News came on board that the ship was given to the Adelaide Government as a training ship but a few months would elapse before arrangements could be settled for conveying the crew home. Accordingly, orders were received to proceed to New Zealand to put the time in.

( . . . )

On the 26th February 1875, a telegram was received to take the ship home as the (Adelaide) Government had refused her. Preparations were at once commenced for the Homeward Bound trip and being completed by the 10th April when we bid farewell to Sydney and proceeded out of harbour in tow of our Chummy Ship Blanche.

The 'Homeward Bound' pendant was hoisted, the Yard arms manned with Flags and a Tar at each mast head, quietly distributing the torn fragments of his Colonial love letters, while the band of the Pearl played 'Home Sweet Home' as the little vessel glided slowly from her anchorage. A few well-known faces were seen waving their adieus. On arrival at the Heads, the Blanche cast us off and both ships rigging were manned and hearty cheers rung aloud from each as parting company from our old companions of St Paul's Island.

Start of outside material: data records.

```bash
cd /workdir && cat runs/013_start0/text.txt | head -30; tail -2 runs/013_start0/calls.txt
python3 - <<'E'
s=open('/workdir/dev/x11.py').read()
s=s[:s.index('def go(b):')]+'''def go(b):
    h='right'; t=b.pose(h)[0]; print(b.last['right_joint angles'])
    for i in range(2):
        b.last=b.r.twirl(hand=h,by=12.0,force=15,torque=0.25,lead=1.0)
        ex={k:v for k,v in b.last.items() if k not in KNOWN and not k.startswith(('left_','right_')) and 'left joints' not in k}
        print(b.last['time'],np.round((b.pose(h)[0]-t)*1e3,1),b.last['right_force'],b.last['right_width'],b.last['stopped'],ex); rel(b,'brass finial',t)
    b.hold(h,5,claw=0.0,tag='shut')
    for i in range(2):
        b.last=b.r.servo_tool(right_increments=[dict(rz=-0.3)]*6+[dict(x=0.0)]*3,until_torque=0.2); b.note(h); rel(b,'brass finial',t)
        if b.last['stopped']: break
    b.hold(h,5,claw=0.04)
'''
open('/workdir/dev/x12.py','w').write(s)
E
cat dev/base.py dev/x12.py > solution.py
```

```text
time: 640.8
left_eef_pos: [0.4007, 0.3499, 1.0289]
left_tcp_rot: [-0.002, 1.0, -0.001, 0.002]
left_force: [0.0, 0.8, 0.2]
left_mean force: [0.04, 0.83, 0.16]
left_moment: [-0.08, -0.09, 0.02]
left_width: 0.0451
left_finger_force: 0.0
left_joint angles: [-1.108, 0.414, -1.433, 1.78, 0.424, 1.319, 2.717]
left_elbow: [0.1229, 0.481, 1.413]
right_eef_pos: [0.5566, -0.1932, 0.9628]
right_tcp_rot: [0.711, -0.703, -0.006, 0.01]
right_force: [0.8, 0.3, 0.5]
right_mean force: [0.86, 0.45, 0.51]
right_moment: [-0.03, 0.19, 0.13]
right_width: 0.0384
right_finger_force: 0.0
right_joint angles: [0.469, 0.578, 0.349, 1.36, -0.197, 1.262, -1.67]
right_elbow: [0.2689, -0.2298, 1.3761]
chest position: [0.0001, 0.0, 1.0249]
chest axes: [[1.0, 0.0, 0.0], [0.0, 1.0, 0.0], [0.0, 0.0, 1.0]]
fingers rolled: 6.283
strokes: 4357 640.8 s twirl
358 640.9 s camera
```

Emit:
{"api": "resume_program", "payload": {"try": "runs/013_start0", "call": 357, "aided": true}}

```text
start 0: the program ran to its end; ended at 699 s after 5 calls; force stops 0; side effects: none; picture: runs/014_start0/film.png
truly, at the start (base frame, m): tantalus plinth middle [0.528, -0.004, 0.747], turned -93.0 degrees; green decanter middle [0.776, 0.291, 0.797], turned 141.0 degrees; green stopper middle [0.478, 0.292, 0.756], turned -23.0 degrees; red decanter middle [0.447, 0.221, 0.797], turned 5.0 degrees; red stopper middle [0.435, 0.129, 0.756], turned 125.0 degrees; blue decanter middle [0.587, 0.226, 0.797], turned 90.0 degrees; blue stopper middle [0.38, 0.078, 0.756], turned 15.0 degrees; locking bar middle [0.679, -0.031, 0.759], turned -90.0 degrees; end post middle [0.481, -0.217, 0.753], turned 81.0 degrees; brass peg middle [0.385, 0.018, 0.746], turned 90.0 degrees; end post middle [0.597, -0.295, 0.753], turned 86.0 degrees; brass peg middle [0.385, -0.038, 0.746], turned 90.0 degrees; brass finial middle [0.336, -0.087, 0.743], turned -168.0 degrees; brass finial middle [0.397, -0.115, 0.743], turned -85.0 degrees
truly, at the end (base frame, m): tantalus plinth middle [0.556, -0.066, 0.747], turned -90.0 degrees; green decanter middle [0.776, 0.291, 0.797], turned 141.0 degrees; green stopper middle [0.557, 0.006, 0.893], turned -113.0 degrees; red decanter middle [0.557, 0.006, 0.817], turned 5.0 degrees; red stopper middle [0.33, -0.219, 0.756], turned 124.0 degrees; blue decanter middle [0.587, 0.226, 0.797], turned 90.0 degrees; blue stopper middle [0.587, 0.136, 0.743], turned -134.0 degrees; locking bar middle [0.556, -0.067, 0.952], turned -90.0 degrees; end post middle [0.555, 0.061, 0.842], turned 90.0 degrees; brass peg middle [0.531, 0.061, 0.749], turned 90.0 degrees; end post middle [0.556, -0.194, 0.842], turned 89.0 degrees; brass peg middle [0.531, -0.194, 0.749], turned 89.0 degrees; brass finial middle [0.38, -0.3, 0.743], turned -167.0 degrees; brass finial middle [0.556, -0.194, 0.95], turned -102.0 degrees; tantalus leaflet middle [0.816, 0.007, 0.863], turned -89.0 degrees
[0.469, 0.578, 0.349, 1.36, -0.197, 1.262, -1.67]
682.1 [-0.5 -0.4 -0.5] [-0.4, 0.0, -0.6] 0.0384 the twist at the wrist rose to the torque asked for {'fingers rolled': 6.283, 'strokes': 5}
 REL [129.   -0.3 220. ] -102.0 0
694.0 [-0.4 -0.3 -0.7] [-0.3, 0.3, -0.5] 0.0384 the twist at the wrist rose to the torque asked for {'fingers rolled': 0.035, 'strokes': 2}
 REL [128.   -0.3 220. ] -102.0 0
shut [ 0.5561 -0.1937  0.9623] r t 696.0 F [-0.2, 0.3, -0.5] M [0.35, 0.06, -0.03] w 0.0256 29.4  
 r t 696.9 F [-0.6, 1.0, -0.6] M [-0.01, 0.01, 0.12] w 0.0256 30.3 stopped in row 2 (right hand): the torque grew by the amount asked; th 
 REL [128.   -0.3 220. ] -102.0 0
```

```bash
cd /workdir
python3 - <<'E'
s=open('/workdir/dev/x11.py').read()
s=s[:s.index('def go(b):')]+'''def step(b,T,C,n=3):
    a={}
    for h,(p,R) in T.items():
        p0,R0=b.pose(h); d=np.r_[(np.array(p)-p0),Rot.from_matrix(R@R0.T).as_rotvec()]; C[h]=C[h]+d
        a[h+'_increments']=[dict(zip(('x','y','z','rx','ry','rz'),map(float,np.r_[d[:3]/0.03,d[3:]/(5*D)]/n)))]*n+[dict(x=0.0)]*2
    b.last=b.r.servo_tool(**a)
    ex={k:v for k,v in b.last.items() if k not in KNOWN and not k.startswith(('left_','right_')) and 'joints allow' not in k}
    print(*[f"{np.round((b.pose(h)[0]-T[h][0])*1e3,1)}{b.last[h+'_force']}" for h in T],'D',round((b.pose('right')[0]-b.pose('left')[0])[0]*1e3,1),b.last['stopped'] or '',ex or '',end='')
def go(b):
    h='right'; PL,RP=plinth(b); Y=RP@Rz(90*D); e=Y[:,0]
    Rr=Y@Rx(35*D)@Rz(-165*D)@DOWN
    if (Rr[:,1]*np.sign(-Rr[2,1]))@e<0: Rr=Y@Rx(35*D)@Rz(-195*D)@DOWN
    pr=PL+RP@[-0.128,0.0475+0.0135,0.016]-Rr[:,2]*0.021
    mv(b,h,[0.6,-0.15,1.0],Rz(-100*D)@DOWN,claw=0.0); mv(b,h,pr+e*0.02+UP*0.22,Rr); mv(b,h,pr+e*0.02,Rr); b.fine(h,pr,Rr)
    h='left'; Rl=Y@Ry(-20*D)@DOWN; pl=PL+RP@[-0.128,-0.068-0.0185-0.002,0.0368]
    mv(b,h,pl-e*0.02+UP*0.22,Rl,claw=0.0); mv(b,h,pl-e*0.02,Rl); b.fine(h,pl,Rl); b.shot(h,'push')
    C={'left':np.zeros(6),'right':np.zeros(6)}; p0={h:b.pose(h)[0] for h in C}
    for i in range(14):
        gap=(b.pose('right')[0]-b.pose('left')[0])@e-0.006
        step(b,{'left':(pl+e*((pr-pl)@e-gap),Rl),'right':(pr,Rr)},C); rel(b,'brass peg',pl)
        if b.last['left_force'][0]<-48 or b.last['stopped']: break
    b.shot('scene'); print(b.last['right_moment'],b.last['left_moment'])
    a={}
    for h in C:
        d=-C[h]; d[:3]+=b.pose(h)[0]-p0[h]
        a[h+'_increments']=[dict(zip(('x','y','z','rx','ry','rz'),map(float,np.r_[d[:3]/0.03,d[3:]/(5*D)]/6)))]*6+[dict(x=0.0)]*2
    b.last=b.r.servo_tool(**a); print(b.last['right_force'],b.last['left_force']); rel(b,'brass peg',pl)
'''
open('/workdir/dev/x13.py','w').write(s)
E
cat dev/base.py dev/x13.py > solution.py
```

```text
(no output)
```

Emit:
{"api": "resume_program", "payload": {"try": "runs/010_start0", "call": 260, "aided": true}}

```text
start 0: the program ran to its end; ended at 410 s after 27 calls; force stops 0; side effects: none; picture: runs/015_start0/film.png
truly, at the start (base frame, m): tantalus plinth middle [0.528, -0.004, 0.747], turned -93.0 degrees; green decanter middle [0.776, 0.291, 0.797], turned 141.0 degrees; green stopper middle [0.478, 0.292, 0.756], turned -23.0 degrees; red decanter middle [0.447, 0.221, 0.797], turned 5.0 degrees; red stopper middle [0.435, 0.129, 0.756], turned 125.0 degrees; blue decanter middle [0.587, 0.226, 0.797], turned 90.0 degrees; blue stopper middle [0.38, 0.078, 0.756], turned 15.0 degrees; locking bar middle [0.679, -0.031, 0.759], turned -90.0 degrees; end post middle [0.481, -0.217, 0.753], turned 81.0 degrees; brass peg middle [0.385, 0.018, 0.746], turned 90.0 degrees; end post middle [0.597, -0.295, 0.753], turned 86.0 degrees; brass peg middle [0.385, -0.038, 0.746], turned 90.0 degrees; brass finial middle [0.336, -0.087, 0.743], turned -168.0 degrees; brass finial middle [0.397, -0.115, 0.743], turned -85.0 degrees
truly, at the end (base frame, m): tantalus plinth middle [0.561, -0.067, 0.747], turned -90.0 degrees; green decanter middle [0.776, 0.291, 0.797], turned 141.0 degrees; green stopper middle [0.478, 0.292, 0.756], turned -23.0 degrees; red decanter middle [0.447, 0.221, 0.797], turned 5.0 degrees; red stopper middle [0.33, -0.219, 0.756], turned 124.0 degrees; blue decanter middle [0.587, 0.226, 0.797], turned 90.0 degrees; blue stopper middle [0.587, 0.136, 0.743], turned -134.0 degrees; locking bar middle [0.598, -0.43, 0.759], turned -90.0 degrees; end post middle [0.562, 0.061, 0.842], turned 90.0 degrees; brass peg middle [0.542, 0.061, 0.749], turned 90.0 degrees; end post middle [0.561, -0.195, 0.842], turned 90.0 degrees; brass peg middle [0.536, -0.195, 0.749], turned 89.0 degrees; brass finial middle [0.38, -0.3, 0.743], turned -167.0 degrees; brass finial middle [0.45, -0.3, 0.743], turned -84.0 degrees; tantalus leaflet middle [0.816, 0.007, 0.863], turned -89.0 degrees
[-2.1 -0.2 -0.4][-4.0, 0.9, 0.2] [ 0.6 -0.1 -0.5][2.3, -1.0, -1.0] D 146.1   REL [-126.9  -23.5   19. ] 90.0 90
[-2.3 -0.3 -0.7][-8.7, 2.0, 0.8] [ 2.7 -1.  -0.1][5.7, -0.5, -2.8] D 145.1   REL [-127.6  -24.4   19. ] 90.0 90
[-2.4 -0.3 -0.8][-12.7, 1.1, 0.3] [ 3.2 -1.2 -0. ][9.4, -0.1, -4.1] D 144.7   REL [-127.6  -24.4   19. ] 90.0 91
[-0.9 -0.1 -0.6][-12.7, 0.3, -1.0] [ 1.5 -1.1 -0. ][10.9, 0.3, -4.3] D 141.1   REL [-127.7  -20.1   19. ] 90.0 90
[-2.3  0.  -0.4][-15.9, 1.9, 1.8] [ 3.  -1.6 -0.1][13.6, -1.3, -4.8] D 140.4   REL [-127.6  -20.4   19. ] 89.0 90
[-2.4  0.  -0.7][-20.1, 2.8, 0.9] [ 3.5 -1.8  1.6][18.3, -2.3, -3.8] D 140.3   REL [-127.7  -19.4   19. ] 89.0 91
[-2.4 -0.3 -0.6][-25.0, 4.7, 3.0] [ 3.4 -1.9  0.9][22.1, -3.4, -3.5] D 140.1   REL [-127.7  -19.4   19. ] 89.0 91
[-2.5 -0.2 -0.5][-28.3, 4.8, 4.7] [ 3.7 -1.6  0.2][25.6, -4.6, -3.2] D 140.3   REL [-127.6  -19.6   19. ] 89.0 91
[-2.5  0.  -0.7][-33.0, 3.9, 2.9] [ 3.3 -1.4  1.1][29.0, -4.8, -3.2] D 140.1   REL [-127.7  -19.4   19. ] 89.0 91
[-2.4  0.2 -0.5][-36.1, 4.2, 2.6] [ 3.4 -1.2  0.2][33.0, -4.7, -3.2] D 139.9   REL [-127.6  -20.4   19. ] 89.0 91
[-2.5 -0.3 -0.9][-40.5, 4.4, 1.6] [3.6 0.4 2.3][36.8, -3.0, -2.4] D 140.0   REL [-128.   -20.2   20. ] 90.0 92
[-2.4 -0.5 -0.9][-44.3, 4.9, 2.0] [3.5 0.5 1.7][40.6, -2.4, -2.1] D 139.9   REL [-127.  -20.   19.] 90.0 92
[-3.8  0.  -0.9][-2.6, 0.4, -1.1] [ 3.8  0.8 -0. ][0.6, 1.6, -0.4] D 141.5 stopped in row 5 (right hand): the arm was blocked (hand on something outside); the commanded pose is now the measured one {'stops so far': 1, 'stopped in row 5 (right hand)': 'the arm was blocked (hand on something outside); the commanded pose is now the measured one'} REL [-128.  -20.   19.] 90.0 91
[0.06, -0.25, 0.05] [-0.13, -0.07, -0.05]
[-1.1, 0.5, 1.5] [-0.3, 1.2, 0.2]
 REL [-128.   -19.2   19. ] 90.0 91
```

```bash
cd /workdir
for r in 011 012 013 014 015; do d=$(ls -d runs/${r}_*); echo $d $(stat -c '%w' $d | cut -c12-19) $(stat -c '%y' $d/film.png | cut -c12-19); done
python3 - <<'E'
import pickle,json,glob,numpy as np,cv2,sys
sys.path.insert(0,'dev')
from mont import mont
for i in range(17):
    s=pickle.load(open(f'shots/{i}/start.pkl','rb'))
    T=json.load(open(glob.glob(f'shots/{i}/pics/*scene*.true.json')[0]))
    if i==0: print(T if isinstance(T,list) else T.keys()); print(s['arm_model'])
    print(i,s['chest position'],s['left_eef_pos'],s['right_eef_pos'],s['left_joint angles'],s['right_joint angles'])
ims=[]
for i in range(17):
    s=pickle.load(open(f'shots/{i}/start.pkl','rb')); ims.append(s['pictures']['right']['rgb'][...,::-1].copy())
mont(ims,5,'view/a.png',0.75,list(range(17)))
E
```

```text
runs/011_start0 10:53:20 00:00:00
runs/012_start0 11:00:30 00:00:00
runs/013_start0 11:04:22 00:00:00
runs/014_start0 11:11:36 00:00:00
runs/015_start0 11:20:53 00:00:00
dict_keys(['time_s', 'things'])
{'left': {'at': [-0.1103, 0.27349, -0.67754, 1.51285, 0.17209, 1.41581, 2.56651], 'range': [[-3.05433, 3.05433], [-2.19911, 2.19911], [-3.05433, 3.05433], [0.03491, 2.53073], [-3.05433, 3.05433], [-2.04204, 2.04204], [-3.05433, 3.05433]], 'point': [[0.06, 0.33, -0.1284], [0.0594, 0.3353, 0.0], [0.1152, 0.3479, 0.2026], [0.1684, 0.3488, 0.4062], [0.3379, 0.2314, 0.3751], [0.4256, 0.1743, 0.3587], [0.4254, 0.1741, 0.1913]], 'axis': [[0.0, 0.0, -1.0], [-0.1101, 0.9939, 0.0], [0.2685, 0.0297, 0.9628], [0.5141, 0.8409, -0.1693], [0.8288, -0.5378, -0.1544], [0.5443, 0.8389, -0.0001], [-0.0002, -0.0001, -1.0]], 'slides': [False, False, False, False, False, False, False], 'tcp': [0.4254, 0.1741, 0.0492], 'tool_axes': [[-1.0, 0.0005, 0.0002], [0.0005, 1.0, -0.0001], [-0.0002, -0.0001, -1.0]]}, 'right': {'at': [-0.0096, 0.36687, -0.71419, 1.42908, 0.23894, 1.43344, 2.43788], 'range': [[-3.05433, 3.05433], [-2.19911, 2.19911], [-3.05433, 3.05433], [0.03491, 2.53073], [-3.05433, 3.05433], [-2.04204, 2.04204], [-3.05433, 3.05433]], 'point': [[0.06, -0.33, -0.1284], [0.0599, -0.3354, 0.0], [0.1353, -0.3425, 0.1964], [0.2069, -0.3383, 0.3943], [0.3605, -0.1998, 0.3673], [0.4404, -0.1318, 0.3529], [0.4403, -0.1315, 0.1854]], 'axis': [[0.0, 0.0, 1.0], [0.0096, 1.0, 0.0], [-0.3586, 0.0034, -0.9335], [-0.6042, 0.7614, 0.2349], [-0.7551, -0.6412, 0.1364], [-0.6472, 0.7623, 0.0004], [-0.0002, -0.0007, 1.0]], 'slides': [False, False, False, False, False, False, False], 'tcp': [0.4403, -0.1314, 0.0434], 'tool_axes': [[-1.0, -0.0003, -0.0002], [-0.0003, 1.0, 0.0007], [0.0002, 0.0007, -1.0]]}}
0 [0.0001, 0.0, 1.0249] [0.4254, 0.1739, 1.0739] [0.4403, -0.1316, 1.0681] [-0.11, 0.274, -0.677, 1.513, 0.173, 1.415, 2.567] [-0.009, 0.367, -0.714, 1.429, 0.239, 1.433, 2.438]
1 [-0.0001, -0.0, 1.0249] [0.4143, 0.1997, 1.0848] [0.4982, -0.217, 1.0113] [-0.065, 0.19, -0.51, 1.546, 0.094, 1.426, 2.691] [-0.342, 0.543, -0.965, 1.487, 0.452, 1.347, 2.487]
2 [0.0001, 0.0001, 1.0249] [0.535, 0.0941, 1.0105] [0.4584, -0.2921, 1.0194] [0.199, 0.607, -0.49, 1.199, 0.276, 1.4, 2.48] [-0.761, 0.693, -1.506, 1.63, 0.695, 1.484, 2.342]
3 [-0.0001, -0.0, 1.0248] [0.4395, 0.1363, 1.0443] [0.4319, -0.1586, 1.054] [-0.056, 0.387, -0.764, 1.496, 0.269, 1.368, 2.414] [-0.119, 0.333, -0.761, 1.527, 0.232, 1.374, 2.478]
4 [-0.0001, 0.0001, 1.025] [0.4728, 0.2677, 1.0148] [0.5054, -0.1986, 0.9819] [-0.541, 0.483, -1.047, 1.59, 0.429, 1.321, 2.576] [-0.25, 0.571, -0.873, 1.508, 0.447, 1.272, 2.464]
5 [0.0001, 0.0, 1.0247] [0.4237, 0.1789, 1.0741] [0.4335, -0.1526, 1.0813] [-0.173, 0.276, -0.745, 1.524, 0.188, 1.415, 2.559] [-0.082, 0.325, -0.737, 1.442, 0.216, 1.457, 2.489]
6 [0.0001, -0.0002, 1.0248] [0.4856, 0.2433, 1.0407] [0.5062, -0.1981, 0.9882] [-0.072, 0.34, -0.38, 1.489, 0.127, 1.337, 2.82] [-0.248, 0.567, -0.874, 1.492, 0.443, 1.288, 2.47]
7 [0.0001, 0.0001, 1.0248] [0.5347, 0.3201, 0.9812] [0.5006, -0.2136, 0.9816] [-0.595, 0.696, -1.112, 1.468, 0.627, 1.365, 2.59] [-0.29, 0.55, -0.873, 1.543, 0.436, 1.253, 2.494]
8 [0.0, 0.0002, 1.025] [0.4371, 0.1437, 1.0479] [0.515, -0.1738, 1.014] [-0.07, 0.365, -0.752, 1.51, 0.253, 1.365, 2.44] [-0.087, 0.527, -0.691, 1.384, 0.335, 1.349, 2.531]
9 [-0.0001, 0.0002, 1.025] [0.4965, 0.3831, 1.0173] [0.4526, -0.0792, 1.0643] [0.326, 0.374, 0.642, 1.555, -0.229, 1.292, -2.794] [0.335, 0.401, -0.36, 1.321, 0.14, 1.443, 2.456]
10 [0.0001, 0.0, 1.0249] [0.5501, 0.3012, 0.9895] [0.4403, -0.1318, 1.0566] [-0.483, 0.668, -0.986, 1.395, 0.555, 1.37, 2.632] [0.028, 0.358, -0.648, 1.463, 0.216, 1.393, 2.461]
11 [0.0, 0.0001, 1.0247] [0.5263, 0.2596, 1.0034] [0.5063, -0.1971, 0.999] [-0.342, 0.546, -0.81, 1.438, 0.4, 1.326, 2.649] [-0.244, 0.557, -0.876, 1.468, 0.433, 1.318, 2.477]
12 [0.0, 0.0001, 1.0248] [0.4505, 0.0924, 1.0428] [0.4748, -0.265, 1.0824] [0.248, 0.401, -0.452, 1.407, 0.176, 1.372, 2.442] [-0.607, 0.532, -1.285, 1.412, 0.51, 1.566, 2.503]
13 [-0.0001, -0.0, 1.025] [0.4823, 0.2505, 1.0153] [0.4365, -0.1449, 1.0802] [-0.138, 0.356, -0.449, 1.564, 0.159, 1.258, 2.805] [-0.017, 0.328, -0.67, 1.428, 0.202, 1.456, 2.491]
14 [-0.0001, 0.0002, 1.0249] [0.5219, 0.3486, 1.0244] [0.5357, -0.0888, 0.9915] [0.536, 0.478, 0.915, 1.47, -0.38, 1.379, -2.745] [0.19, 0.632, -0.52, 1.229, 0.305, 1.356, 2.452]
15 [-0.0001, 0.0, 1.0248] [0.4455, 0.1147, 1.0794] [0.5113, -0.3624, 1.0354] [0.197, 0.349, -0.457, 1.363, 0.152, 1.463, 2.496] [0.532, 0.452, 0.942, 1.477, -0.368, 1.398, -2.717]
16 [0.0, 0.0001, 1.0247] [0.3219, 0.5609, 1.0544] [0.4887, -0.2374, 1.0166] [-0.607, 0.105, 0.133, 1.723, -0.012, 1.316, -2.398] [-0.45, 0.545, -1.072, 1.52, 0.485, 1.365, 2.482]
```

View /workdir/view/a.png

April 1875: On the evening of the 25th April when off the Three Kings Island near New Zealand, we encountered a terrific squall taking the Ship aback and reducing the Ship to a perfect wreck aloft taking sails and spars and placing the Ship in danger of foundering for some moments. This necessitated putting in to Auckland for repairs which was reached on the 28th. On arrival it was discovered that the rudder was damaged, accordingly a new one was ordered; this caused a delay of nearly 6 weeks when we again started on June 5th for Portsmouth.

June 1875: A fine passage of 39 days brought us off the Horn which was rounded on the morning of the 14th July – the Equator was crossed on the 11th August in company of quite a fleet of vessels and from that date up to the 24th vessels have been daily seen. On the 3rd Sept 1875, when in the latitude of Madeira, got into calms and on the 9th got up steam and steamed for 17 hours. When the boilers gave, we out made sail on the 10th and arrived at Fayal on the 11th, sailing again on the 12th September.

Arrived at Spithead Sept 27th and proceeded for Sheerness the following evening arriving there on the 30th September 1875. Was inspected by Vice-Admiral GF Hastings at 10 a.m. and paid off on the 12th October 1875.

==Fate==
She is listed at Chatham in 1880, and on 31 January 1884 she was sold to Castle for breaking up at Charlton.